To be Effective, It Must be Redemptive
The article, “Is Church Discipline Necessary?” (Apr. 17, 2008), is similar to ones I have seen in various church papers over the years. It was well-written and reminds us of the responsibility of ministers and churches to deal properly with sin. Twenty years ago in the April 7, 1988 Adventist Review Neal Wilson, then the General Conference president, wrote, “Redemptive discipline, or for that matter any type of church discipline, seems to be passé.”
 
The key to any type of effective discipline is that it be redemptive. A significant reason that many of our churches do not grow is the absence of proper discipline. Both the Bible and the counsel of Ellen White, as Dan Serns so ably pointed out, indicate the need for discipline. An army cannot survive without it, nor can a family. Why do we expect a church to?
 
In regards to hindrances to church growth Ellen White wrote, “The Lord does not now work to bring many souls into the truth, because of the church members who have never been converted and those who were once converted but who have backslidden” (Testimonies for the Church, vol. 6, p. 371). Proper church discipline would take care of these individuals so that the church could prosper.
 
Donald E. Casebolt
 

Feeling Unworthy
I read the article, “An Empty Glass Made Full” (Apr. 10, 2008), and was enjoying it until I came to John’s reply to the question about how he felt the first time he saw the baby. His reply was, “Thanks for blessing me even though I’m not worthy.”
 
I thought God loved us so much that He died for us. He thought so much of us--we were so worthy--that all of heaven was put up for collateral to redeem us. He doesn’t waste His time on worthless material.
 
We disappoint the Lord when we place a low estimate upon ourselves, when we think or believe we are unworthy. The Lord desires His chosen heritage to value itself according to the price He has placed upon it.
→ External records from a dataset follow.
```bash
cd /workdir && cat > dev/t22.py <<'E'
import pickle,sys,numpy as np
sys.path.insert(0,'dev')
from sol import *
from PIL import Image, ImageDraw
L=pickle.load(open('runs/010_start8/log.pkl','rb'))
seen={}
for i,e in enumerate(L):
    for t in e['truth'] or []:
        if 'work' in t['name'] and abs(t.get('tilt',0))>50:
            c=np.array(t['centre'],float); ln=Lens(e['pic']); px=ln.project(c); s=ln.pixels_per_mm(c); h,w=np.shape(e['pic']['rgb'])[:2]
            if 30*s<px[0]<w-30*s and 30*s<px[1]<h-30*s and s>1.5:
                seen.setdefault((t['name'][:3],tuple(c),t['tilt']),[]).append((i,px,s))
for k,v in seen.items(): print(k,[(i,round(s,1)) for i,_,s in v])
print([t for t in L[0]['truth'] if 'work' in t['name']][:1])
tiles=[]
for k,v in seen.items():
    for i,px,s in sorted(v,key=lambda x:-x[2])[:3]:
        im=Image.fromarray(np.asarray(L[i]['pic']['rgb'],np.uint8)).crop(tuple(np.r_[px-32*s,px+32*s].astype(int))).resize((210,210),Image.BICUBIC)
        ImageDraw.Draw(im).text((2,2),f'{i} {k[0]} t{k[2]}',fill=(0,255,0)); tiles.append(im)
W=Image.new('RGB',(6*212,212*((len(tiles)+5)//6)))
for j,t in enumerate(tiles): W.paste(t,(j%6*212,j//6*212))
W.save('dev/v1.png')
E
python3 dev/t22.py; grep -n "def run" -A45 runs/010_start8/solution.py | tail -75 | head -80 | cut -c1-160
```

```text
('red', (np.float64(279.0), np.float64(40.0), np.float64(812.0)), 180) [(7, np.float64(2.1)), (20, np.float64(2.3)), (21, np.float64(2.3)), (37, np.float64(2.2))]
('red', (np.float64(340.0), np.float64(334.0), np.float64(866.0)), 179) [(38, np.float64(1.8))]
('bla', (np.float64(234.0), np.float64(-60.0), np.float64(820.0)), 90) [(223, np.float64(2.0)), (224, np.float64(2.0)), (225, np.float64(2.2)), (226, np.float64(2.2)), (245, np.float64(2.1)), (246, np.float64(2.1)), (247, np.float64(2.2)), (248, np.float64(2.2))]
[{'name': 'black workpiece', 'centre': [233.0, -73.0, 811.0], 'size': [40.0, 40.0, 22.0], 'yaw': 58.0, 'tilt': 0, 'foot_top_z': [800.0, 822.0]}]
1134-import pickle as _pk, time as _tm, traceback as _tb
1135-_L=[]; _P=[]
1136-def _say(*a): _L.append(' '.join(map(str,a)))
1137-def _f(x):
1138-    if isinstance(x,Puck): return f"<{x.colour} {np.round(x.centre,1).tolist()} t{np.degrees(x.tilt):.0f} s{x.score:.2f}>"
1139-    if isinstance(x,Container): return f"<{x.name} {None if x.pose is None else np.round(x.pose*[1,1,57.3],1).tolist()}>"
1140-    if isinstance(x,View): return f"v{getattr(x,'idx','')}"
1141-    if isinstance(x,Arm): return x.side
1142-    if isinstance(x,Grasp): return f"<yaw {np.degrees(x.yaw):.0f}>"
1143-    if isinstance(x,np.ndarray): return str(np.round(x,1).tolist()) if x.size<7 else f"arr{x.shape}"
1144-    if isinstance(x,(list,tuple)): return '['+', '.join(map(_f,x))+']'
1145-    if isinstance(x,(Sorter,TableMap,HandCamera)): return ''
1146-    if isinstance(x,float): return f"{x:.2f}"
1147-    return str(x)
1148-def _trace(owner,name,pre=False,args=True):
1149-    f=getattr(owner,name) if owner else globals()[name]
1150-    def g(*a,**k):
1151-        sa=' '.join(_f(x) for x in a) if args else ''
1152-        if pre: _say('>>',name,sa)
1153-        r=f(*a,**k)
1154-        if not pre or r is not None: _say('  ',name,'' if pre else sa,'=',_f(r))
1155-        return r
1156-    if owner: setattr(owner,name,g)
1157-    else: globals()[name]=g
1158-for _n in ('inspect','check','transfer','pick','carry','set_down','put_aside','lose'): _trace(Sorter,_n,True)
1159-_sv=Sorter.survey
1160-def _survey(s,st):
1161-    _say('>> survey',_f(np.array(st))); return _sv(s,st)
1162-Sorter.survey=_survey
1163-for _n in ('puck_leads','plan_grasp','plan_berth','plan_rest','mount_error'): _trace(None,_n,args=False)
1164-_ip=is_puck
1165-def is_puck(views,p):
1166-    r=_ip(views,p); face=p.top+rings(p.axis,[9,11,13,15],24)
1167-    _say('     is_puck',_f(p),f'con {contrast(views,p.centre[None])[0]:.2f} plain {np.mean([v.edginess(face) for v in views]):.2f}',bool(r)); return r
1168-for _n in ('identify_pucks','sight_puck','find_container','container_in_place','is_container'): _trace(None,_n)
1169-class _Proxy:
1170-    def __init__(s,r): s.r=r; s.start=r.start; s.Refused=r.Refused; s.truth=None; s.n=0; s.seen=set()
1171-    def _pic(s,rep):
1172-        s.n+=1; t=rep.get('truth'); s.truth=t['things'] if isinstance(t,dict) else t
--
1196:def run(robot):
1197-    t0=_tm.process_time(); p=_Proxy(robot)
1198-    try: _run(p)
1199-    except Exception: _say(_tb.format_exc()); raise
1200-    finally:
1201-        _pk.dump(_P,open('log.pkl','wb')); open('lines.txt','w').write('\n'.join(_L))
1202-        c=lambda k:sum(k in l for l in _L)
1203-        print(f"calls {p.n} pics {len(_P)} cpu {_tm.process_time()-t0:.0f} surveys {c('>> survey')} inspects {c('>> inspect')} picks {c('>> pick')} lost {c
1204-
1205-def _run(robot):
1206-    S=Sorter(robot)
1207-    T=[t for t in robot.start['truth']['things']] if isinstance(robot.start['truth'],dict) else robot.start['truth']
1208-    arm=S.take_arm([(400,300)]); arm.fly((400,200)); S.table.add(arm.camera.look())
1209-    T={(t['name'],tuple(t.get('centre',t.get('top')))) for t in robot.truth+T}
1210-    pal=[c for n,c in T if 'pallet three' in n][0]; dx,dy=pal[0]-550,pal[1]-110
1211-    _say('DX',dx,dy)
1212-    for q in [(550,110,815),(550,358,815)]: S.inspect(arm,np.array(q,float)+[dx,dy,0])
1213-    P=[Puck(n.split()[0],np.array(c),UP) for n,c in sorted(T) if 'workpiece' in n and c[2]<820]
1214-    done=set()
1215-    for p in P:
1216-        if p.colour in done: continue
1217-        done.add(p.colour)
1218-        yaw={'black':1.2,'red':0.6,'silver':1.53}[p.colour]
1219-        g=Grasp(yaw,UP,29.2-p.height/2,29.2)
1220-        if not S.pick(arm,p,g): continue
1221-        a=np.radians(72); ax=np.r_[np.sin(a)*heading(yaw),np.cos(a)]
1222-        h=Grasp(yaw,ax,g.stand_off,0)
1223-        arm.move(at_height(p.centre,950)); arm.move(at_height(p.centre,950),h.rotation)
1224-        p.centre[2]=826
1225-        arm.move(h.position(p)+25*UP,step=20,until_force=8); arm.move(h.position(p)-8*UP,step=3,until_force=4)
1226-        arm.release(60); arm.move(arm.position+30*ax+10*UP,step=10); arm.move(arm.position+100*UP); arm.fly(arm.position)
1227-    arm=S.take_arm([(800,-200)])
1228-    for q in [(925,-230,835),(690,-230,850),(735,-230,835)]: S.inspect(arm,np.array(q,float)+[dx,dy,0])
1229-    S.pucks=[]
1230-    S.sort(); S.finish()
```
God wanted them or else He would not have sent His Son on such an expensive and dangerous journey to redeem them.
 
Ellen White wrote: “He is well pleased when [his people] make the very highest demands upon Him, that they may glorify His name” (The Desire of Ages, p. 668).
 
Henry James Welch
Condor, Alberta, Canada
 

Strikes a Chord
I’m writing to express my appreciation for two recent articles in the Adventist Review. The cover story, “An Empty Glass Made Full” (Apr. 10, 2008), about a couple’s journey through infertility was long overdue and very well written. My husband and I experienced both primary and secondary infertility years ago, so appreciated what was said about how the church can be more supportive to couples going through this agonizing journey.
 
I also appreciated Ginny Allen’s touching article, “From Mourning to Morning,” about her firsthand experience with grief, when losing her son. Our family experienced the loss of a beloved nephew three years ago, and it was so painful to watch my brother, his wife, and their children dealing with the loss of their precious son and brother. Allen’s article was so helpful in explaining the grief process and in listing concrete ways we can be more understanding and supportive to those who grieve. Both articles were positive, uplifting, and filled with hope.